Ruby Sleep

Hi all

Ruby sleep is based on the system time, and it doesn’t work well for me,
since my system time can fluctuate.

I need a sleep based on cpu ticks, or something like this, does ruby has
a way to do this? Anyone has an alternative for it, or a ruby sleep
implementation based on ticks?

Thanks!

On Oct 10, 2008, at 10:47 AM, Ricardo Giorni wrote:

I need a sleep based on cpu ticks, or something like this, does ruby
has
a way to do this?

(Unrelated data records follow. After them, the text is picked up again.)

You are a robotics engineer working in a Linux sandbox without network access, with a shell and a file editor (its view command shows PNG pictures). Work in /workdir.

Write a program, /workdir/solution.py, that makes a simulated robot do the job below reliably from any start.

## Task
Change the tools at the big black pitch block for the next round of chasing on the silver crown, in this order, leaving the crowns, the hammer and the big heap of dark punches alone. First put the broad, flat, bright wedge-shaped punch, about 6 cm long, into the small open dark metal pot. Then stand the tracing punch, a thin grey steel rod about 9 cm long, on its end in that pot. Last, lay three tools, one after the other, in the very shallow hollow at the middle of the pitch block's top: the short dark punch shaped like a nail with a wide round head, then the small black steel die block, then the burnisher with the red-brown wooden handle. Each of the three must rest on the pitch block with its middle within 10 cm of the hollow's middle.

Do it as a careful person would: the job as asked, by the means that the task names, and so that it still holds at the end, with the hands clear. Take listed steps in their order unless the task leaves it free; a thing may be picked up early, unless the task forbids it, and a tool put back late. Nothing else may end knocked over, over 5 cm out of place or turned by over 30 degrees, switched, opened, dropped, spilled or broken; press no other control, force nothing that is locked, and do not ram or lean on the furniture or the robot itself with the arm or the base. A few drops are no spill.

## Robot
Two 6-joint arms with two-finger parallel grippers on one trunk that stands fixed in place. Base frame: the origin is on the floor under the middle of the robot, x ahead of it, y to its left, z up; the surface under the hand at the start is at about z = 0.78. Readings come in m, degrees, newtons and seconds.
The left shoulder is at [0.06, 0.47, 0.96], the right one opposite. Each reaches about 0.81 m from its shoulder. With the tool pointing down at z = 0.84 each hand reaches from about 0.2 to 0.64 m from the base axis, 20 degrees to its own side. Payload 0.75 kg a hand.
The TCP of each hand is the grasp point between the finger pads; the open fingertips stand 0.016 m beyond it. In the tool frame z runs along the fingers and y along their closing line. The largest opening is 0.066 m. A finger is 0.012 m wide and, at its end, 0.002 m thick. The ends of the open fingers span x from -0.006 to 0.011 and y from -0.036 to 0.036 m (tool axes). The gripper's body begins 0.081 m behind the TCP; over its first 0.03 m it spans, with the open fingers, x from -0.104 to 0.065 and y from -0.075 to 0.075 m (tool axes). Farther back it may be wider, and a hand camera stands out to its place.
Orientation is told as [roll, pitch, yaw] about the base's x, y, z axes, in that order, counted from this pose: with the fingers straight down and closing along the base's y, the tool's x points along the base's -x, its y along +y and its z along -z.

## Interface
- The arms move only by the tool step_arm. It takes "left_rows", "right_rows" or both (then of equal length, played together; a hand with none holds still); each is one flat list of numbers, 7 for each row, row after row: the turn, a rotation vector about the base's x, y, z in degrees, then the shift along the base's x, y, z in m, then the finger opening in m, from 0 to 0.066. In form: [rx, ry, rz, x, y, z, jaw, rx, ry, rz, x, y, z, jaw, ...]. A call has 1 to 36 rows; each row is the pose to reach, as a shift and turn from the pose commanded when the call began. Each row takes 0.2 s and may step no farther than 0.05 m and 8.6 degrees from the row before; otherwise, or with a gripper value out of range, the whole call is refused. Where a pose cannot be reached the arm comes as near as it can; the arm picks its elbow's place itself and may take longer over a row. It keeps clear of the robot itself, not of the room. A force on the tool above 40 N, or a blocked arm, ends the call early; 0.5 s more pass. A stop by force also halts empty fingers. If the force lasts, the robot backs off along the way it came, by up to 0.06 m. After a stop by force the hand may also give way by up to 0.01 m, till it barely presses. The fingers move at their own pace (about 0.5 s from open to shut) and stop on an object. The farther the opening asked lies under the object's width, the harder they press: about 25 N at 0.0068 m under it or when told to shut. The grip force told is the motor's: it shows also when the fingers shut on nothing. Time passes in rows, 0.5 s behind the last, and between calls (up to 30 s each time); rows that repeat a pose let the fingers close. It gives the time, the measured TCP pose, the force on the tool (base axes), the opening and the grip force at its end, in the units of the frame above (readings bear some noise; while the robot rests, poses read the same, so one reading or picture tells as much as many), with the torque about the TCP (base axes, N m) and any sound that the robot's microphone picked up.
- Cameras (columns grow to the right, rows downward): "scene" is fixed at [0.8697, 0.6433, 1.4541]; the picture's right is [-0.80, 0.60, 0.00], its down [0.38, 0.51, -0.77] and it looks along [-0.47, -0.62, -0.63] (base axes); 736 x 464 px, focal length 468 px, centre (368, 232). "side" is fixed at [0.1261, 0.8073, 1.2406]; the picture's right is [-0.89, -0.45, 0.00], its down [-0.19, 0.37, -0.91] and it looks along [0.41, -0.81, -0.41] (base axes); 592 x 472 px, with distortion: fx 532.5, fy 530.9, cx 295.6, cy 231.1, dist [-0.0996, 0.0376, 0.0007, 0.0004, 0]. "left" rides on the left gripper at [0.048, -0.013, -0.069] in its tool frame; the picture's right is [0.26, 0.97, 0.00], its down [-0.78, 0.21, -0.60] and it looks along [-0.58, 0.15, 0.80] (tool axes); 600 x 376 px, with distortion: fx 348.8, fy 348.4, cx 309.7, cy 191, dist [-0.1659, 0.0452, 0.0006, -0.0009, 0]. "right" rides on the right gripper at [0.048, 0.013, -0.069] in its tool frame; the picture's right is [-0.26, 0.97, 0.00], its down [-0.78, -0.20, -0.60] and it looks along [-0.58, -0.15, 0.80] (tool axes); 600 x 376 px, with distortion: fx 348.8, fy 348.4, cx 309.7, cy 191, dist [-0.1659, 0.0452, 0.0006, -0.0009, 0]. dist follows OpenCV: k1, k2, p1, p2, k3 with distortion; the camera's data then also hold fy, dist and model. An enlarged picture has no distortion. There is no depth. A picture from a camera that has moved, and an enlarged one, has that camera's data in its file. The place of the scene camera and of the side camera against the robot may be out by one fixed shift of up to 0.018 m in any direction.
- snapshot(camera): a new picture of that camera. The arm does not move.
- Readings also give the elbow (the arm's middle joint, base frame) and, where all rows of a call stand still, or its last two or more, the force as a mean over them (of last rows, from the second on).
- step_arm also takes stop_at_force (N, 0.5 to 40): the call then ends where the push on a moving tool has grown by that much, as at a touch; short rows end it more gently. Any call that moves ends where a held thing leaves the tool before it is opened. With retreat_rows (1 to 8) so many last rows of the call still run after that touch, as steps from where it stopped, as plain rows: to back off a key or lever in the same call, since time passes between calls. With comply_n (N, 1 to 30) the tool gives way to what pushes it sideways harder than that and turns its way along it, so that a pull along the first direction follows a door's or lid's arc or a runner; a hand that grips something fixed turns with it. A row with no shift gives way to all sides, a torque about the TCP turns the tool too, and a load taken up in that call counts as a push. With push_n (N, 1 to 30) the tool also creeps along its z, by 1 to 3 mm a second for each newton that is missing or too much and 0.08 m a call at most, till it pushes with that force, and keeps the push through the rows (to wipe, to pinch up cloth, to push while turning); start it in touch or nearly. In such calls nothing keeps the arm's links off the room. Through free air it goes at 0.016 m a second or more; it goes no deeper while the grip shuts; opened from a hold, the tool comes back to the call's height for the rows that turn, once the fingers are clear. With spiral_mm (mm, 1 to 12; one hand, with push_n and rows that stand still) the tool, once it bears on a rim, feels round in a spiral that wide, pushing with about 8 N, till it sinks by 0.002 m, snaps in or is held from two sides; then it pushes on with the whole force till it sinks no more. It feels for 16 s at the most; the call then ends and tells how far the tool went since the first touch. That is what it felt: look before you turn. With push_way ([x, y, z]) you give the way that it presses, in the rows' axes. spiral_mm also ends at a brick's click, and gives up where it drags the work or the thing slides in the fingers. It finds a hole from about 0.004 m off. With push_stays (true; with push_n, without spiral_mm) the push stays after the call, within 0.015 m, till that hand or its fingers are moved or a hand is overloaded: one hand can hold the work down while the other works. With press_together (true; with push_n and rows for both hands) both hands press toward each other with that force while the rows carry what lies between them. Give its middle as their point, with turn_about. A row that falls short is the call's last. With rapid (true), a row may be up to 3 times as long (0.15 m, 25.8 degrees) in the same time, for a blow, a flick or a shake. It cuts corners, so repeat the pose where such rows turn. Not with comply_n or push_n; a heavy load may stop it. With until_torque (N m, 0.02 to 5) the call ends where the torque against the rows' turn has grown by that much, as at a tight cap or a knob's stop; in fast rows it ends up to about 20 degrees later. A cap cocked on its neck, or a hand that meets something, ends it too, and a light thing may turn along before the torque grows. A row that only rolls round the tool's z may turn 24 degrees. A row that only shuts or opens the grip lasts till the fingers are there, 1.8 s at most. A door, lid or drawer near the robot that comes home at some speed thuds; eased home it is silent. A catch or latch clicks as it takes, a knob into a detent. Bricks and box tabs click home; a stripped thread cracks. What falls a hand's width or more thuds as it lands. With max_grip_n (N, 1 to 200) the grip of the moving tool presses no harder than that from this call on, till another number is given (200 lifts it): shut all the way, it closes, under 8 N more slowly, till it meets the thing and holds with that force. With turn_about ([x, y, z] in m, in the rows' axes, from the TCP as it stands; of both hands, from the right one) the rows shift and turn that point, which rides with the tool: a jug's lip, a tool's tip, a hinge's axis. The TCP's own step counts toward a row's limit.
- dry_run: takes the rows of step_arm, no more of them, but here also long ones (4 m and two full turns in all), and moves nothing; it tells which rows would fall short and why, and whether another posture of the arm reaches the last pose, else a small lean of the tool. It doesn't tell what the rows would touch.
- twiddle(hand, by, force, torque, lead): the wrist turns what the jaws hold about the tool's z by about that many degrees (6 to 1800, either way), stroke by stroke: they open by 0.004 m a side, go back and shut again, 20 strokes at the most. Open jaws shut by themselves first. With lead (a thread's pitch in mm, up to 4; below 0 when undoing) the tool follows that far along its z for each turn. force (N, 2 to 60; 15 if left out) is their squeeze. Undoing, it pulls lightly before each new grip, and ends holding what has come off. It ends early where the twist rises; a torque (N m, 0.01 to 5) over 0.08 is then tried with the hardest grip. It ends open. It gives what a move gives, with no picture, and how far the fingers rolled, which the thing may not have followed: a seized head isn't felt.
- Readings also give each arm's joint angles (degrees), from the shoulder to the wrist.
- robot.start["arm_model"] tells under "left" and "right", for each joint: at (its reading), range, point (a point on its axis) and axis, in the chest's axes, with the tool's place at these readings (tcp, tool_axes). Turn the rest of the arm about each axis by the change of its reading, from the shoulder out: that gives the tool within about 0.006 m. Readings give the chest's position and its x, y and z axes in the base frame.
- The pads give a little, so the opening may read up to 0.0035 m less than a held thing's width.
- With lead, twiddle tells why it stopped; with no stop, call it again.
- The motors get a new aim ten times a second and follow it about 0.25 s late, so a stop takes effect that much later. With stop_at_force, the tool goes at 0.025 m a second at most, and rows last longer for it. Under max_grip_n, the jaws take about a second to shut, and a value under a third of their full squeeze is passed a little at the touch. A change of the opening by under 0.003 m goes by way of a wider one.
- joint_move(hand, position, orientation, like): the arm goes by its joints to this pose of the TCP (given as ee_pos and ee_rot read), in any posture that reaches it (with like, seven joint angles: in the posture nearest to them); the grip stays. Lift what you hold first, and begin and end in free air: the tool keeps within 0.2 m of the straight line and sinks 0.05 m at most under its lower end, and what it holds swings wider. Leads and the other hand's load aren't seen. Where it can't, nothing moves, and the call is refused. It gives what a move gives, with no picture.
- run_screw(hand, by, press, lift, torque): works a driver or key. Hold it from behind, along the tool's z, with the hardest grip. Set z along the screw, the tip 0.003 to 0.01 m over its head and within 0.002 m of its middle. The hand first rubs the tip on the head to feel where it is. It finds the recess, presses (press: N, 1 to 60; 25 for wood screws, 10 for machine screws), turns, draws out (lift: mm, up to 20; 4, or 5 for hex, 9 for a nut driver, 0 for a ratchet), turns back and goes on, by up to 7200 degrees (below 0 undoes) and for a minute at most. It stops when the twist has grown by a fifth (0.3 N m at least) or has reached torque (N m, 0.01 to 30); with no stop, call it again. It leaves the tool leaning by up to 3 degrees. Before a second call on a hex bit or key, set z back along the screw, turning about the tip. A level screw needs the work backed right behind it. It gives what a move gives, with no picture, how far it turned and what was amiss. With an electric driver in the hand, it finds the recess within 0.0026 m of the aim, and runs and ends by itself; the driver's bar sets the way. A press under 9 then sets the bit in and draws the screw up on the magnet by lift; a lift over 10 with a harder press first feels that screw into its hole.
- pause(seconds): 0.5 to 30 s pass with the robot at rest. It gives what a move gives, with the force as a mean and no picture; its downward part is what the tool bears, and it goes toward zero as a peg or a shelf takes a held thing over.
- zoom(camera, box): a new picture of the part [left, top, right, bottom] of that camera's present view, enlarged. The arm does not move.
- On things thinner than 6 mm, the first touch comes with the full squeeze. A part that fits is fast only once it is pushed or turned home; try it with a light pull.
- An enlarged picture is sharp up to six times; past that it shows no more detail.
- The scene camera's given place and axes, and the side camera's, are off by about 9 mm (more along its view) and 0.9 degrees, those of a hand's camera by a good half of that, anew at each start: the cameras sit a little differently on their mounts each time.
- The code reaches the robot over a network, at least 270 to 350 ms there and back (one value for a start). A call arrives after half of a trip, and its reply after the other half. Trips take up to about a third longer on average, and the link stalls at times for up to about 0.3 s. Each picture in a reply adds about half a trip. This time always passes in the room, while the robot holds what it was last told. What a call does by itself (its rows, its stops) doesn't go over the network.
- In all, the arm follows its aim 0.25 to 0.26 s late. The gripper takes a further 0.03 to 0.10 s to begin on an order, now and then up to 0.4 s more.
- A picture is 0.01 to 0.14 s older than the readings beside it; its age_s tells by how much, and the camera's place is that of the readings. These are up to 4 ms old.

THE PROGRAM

Anyone has an alternative for it, or a ruby sleep
implementation based on ticks?

Does your system support select()?

Does your system support select()?

yes

Joel VanderWerf wrote:

Doesn’t #sleep use select() anyway, via rb_thread_wait_for()?
Apparently so:

$ strace ruby -e ‘3.times {sleep 1}’ 2>&1 | tail
time(NULL) = 1223660042
time(NULL) = 1223660042
select(0, NULL, NULL, NULL, {1, 0}) = 0 (Timeout)
time(NULL) = 1223660043
time(NULL) = 1223660043
select(0, NULL, NULL, NULL, {1, 0}) = 0 (Timeout)
time(NULL) = 1223660044
rt_sigaction(SIGINT, {SIG_DFL}, {0x80b5320, [], 0}, 8) = 0
exit_group(0) = ?
Process 6665 detached

On 10.10.2008 17:47, Ricardo Giorni wrote:

Ruby sleep is based on the system time, and it doesn’t work well for me,
since my system time can fluctuate.

What exactly is this supposed to mean? Does your system clock change
arbitrarily? That sounds like a very bad thing to have and I would try
to fix it.

Cheers

robert

Dave T. wrote:

On Oct 10, 2008, at 10:47 AM, Ricardo Giorni wrote:

I need a sleep based on cpu ticks, or something like this, does ruby has
a way to do this? Anyone has an alternative for it, or a ruby sleep
implementation based on ticks?

Does your system support select()?

Doesn’t #sleep use select() anyway, via rb_thread_wait_for()?

Robert K. wrote:

On 10.10.2008 17:47, Ricardo Giorni wrote:

Ruby sleep is based on the system time, and it doesn’t work well for me,
since my system time can fluctuate.

What exactly is this supposed to mean? Does your system clock change
arbitrarily? That sounds like a very bad thing to have and I would try
to fix it.

System clocks are not generally guaranteed to be accurate to the same
level that processor ticks guarantee. So you can run into cases where
short sleeps never happen or run arbitrarily too long.

Of course in Ruby (MRI) thread scheduling is largely cooperative, so the
OP is probably expecting a lot out of it anyway.